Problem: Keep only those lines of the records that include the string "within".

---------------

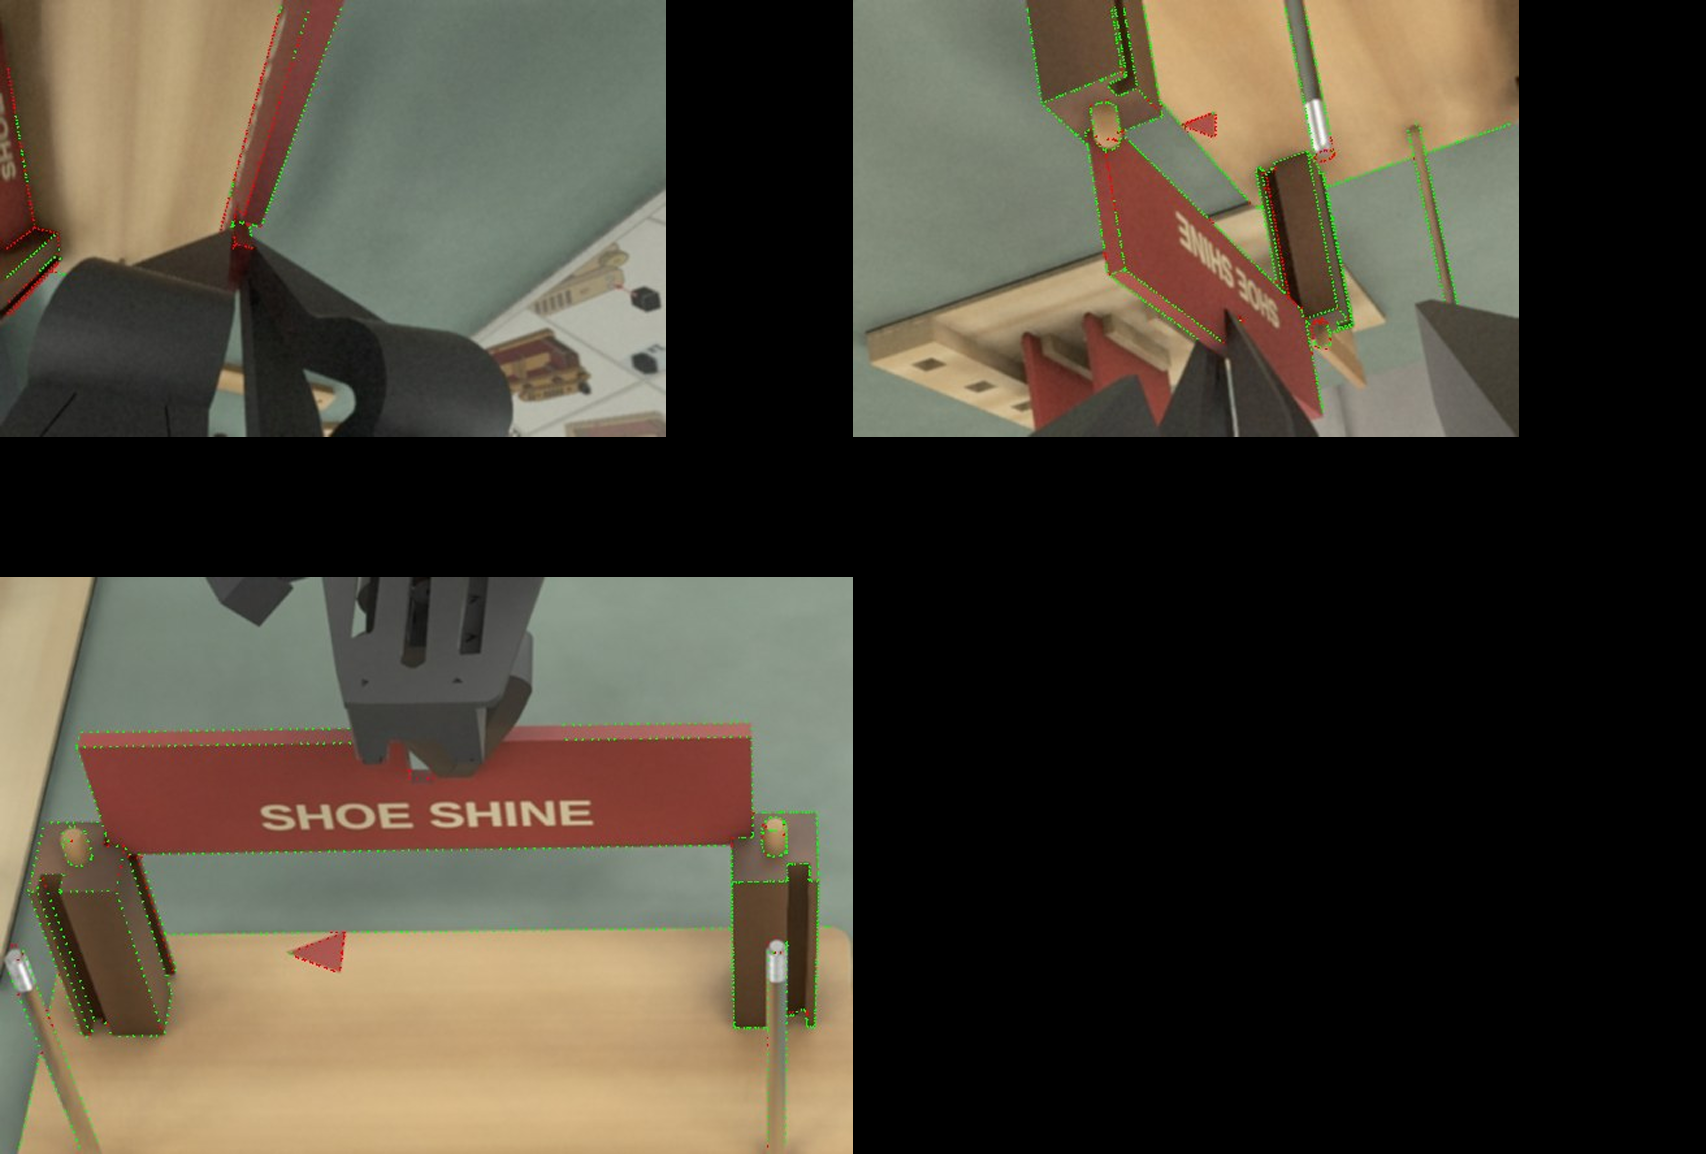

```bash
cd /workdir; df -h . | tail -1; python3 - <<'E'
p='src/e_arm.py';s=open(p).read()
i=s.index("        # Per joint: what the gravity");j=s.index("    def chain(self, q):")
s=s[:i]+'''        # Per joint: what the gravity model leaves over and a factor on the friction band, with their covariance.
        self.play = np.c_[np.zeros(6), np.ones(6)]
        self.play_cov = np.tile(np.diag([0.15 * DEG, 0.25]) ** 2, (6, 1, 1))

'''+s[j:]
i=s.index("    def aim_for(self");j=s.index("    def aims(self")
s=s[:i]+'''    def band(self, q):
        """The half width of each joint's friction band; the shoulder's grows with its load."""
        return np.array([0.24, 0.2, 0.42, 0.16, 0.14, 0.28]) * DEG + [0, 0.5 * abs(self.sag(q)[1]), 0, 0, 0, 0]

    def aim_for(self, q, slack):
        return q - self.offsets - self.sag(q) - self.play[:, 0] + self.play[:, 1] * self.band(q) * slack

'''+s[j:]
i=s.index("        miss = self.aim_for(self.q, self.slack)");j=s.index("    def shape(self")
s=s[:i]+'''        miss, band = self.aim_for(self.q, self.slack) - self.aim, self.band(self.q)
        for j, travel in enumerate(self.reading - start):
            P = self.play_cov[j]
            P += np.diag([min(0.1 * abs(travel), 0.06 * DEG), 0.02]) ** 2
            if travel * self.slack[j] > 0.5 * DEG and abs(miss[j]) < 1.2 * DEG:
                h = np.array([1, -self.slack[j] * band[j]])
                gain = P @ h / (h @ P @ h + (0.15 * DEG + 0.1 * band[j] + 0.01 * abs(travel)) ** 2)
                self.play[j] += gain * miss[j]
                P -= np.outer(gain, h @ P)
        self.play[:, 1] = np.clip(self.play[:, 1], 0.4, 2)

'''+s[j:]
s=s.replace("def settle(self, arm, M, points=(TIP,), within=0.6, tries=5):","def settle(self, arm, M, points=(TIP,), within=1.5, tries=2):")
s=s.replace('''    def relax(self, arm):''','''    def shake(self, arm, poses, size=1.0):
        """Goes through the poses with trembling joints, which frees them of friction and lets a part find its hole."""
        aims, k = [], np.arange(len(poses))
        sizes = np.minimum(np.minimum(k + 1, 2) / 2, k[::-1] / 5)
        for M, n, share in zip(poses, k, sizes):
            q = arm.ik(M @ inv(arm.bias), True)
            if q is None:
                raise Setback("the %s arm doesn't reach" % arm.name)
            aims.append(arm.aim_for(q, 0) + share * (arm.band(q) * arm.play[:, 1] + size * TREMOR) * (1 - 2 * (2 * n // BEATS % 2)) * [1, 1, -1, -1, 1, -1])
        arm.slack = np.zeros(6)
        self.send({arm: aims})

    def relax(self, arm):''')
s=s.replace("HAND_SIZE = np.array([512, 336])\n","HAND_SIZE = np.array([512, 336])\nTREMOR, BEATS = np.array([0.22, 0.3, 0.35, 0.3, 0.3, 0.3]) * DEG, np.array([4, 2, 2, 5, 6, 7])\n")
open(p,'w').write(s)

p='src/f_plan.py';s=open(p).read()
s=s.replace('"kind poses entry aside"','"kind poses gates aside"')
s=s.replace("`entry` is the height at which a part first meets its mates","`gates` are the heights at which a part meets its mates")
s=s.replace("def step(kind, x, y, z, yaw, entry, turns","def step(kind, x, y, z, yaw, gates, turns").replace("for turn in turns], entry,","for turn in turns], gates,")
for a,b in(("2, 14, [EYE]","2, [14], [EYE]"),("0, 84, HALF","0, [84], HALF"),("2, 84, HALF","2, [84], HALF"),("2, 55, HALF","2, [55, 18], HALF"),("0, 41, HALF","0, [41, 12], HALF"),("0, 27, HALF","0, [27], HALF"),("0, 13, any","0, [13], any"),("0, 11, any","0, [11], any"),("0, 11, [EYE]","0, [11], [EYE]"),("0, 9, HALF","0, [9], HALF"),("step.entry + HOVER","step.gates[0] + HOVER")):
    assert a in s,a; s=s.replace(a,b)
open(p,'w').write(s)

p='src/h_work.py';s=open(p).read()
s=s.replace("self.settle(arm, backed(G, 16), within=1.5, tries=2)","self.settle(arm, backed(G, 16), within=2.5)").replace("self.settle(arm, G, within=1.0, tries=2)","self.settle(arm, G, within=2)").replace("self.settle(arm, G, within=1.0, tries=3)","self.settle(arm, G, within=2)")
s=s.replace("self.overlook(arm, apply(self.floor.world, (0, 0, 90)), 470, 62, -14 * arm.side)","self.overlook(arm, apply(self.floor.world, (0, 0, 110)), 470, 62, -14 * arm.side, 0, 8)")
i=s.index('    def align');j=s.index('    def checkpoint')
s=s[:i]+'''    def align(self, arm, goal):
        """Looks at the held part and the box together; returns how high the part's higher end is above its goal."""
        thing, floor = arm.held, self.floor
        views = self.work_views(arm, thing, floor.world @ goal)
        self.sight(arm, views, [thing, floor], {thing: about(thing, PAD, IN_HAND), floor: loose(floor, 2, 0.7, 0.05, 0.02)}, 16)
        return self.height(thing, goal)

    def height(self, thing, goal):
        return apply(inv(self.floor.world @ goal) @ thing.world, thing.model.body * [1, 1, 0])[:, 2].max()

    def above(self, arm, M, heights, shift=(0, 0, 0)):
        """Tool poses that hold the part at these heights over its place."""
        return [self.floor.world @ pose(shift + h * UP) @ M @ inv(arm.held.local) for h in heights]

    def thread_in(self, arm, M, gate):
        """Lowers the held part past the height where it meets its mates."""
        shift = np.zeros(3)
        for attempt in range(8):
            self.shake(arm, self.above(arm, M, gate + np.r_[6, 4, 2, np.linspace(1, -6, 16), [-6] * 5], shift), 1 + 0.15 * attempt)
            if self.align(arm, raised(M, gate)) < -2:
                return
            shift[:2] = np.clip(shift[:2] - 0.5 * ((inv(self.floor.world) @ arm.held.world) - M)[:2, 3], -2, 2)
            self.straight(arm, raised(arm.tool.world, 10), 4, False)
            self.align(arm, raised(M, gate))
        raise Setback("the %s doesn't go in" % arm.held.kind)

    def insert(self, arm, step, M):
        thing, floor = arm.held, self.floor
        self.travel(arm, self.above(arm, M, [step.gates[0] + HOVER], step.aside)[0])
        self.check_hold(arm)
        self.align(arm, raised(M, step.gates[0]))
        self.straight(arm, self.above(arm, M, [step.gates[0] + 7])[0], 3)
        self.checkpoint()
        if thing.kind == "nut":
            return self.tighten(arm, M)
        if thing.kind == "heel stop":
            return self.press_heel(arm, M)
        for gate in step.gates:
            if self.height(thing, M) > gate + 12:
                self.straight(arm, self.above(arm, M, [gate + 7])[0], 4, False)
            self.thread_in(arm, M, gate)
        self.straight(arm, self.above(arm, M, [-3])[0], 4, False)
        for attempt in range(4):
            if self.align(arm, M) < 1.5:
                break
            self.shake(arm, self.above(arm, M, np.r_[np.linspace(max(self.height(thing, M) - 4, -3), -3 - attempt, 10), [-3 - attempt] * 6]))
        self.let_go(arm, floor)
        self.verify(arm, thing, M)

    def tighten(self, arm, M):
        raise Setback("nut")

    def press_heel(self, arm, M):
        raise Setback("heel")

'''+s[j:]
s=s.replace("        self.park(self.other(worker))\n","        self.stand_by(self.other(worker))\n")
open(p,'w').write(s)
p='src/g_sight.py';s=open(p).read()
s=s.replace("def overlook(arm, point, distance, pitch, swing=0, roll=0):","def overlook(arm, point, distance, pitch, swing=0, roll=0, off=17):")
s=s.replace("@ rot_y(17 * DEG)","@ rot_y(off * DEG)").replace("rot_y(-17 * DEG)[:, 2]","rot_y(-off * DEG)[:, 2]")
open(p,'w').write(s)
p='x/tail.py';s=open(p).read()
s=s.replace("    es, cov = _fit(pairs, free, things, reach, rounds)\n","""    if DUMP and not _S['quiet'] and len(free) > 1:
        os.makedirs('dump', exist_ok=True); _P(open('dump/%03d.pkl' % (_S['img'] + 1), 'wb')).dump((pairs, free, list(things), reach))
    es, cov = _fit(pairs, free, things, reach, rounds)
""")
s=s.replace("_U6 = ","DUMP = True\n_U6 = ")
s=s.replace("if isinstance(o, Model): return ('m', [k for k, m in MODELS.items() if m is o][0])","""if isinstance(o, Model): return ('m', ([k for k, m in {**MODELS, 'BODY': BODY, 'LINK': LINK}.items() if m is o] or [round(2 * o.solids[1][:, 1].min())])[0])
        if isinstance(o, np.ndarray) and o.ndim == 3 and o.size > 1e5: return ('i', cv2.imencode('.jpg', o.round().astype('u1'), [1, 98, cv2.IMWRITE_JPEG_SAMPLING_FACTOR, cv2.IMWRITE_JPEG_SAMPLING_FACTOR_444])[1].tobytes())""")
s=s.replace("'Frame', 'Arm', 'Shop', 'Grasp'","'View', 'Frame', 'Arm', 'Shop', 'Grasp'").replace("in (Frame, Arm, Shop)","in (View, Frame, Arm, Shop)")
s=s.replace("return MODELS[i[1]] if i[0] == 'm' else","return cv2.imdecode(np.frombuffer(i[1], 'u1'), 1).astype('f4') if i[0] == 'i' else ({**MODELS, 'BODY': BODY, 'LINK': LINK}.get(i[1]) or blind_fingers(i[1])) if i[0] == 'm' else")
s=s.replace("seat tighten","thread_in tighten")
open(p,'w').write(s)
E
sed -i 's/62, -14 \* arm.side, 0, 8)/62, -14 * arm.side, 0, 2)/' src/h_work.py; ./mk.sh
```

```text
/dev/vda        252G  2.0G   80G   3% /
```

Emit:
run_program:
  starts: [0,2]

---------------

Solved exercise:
s=s.replace("def settle(self, arm, M, points=(TIP,), within=0.6, tries=5):","def settle(self, arm, M, points=(TIP,), within=1.5, tries=2):")
s=s.replace("self.settle(arm, backed(G, 16), within=1.5, tries=2)","self.settle(arm, backed(G, 16), within=2.5)").replace("self.settle(arm, G, within=1.0, tries=2)","self.settle(arm, G, within=2)").replace("self.settle(arm, G, within=1.0, tries=3)","self.settle(arm, G, within=2)")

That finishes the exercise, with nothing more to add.